Por supuesto, el nacionalismo económico y las guerras comerciales chocan también con el alto grado de interpenetración y dependencia mutua que han alcanzado las principales economías del globo. Por eso las contradicciones del capitalismo se han vuelto tan explosivas.

Hay que recordar que alrededor del 45% de la deuda estadounidense está en manos de inversores extranjeros, y que China posee el 18,7% —1,18 billones de dólares—. Si China optará por responder a la agresividad de Trump deshaciéndose de deuda estadounidense, tendría la capacidad de aumentar el coste de financiación de la mayor economía del mundo, y eso serían muy malas noticias para las empresas y la banca de EEUU.

Entre los sectores más perspicaces de la burguesía cunde la incertidumbre y el pesimismo. La persistencia de los desequilibrios no resueltos, y la aparición de otros de mucho calado, por no hablar de los efectos nocivos de una guerra comercial, pueden hacer inevitable una nueva recesión en Europa y EEUU en un momento dado, incluso una depresión severa de la economía mundial. No son pocos los analistas que la pronostican para 2019 o 2020.

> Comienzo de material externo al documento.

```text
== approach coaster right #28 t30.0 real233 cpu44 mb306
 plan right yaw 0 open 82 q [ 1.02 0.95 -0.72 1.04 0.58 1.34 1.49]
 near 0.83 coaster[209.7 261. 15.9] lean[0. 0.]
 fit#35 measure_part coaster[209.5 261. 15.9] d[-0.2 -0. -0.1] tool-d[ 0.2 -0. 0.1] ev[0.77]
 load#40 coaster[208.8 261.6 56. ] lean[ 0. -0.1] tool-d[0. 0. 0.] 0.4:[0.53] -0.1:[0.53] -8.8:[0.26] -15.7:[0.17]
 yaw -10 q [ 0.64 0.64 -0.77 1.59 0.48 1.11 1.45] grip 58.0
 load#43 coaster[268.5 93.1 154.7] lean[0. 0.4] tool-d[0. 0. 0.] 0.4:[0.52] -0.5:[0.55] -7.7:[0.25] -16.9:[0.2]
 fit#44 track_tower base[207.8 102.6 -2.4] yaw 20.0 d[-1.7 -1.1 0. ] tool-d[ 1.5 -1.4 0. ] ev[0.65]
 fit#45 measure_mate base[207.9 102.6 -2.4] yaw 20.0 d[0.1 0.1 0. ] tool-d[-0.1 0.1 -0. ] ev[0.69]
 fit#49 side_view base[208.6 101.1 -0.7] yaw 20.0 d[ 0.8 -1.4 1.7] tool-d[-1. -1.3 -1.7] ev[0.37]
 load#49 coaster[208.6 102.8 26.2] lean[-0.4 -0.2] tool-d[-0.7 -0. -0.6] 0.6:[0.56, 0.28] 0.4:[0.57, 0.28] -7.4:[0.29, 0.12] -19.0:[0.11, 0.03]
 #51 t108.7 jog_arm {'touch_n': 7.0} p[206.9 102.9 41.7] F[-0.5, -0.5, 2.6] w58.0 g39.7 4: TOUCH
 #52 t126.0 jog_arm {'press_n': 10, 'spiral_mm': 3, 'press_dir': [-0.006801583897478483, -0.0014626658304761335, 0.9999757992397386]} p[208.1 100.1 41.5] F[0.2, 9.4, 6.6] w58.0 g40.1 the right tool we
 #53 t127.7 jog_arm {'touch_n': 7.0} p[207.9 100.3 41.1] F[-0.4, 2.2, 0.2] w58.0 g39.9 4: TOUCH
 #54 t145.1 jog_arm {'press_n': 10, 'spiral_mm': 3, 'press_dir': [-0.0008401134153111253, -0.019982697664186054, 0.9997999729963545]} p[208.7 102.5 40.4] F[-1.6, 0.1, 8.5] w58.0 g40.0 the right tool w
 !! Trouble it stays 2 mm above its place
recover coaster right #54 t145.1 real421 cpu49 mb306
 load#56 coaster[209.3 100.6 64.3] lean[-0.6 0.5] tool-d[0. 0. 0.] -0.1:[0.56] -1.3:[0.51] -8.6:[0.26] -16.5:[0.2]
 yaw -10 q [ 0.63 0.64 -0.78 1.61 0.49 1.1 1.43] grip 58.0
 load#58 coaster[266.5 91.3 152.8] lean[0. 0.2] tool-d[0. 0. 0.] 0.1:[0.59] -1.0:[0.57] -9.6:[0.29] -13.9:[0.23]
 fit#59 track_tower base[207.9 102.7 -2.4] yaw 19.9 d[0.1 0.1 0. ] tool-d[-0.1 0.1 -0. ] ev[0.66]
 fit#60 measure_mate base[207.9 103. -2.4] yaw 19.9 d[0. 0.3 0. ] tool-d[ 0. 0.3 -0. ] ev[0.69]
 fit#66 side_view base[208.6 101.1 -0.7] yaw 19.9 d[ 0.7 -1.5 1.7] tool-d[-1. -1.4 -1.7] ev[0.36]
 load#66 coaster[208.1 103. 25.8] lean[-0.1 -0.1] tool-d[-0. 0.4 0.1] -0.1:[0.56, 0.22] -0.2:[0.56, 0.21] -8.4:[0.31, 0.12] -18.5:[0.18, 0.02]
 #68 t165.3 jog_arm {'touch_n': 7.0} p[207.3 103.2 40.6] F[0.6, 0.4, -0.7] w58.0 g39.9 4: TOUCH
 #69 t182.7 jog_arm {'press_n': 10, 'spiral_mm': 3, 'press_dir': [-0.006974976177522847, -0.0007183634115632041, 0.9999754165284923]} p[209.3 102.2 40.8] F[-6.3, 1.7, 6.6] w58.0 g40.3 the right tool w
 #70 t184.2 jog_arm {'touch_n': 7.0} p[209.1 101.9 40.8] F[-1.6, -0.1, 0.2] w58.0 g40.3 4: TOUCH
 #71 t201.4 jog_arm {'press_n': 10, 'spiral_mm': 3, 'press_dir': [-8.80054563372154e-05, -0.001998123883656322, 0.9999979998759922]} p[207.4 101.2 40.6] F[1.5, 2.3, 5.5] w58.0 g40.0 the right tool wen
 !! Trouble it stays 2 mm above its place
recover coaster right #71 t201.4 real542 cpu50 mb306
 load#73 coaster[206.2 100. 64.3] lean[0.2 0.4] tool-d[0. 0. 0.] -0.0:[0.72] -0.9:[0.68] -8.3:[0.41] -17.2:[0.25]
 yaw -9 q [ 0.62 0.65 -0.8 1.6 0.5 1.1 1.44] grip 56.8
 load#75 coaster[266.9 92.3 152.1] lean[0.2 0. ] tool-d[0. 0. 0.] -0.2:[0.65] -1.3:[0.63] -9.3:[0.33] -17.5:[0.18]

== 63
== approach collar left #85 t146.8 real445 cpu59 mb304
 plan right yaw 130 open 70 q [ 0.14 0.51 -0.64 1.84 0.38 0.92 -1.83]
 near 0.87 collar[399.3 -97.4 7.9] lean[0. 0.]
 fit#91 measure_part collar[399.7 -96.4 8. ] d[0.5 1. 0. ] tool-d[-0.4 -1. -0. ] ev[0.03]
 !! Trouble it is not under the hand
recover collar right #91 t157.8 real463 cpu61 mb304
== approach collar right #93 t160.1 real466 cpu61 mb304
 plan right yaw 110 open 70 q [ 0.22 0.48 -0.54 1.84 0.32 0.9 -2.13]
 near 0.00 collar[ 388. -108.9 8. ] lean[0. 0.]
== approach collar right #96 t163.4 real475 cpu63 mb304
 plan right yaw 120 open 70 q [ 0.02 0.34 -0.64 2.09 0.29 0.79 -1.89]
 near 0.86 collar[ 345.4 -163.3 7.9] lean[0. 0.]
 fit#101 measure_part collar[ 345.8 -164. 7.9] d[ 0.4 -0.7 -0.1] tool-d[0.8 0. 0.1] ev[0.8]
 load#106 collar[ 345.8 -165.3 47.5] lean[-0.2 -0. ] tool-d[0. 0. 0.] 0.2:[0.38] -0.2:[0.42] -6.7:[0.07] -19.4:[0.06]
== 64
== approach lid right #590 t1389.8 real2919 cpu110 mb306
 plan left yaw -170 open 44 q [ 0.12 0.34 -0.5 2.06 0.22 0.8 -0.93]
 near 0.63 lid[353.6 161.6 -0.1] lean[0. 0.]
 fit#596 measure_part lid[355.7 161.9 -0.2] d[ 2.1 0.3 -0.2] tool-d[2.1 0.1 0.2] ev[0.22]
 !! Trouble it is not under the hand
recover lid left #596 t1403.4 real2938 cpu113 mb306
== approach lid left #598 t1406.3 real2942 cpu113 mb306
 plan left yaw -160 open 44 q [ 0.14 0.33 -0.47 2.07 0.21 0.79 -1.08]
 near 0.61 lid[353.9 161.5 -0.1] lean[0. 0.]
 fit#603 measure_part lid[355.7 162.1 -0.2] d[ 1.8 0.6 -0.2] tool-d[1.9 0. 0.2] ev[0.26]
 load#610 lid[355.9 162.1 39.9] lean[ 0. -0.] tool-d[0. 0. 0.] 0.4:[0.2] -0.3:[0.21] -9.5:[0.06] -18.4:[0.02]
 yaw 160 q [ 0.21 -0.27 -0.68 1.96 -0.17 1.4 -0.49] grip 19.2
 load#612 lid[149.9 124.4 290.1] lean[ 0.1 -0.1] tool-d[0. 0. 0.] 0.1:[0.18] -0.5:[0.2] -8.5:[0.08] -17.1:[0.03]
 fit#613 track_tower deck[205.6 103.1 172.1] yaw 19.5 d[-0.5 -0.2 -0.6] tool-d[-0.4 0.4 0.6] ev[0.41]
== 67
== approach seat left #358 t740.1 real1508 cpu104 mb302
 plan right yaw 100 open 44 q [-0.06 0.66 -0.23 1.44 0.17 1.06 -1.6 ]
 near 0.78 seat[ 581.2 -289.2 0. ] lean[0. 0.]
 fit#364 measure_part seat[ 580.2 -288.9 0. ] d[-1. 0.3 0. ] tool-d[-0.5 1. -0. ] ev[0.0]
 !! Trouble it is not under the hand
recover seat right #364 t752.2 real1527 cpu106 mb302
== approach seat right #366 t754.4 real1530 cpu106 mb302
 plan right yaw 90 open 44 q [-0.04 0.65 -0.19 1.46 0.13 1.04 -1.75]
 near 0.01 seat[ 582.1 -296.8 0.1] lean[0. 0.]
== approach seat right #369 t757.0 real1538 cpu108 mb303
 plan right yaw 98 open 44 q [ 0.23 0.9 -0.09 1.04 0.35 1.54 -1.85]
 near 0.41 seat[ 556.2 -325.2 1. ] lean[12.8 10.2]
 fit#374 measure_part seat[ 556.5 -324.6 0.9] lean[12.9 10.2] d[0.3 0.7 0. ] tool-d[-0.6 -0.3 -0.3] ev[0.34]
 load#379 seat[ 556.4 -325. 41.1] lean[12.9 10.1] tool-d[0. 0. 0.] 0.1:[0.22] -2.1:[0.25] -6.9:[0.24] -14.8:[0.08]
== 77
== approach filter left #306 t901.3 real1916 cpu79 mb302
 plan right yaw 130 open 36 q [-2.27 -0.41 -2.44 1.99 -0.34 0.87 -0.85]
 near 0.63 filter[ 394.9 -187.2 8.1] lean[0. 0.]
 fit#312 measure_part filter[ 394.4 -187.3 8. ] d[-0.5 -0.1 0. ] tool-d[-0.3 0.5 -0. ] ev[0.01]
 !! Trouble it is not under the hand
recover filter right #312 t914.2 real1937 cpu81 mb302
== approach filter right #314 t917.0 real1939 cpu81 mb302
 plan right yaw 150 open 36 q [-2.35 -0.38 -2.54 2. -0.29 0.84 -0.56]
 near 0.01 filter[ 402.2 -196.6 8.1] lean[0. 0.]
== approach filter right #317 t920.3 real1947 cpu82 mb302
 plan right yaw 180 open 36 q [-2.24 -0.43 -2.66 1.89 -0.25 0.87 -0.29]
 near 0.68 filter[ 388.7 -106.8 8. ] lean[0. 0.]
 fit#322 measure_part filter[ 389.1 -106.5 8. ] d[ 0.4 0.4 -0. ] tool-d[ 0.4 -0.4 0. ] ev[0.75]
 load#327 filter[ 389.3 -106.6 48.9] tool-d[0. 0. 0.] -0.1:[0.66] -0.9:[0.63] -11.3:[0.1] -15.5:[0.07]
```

Los márgenes de actuación de la burguesía se han limitado mucho (la destrucción del llamado Estado del bienestar está ya muy avanzada), y no podrán recurrir fácilmente a fórmulas que han estirado hasta lo imposible (como la inyección de liquidez). Por eso, más allá de la propaganda y la demagogia, a ningún gobierno se le escapa que una nueva recesión, en un contexto como el actual, abriría una etapa explosiva en la lucha de clases de consecuencias políticas impredecibles.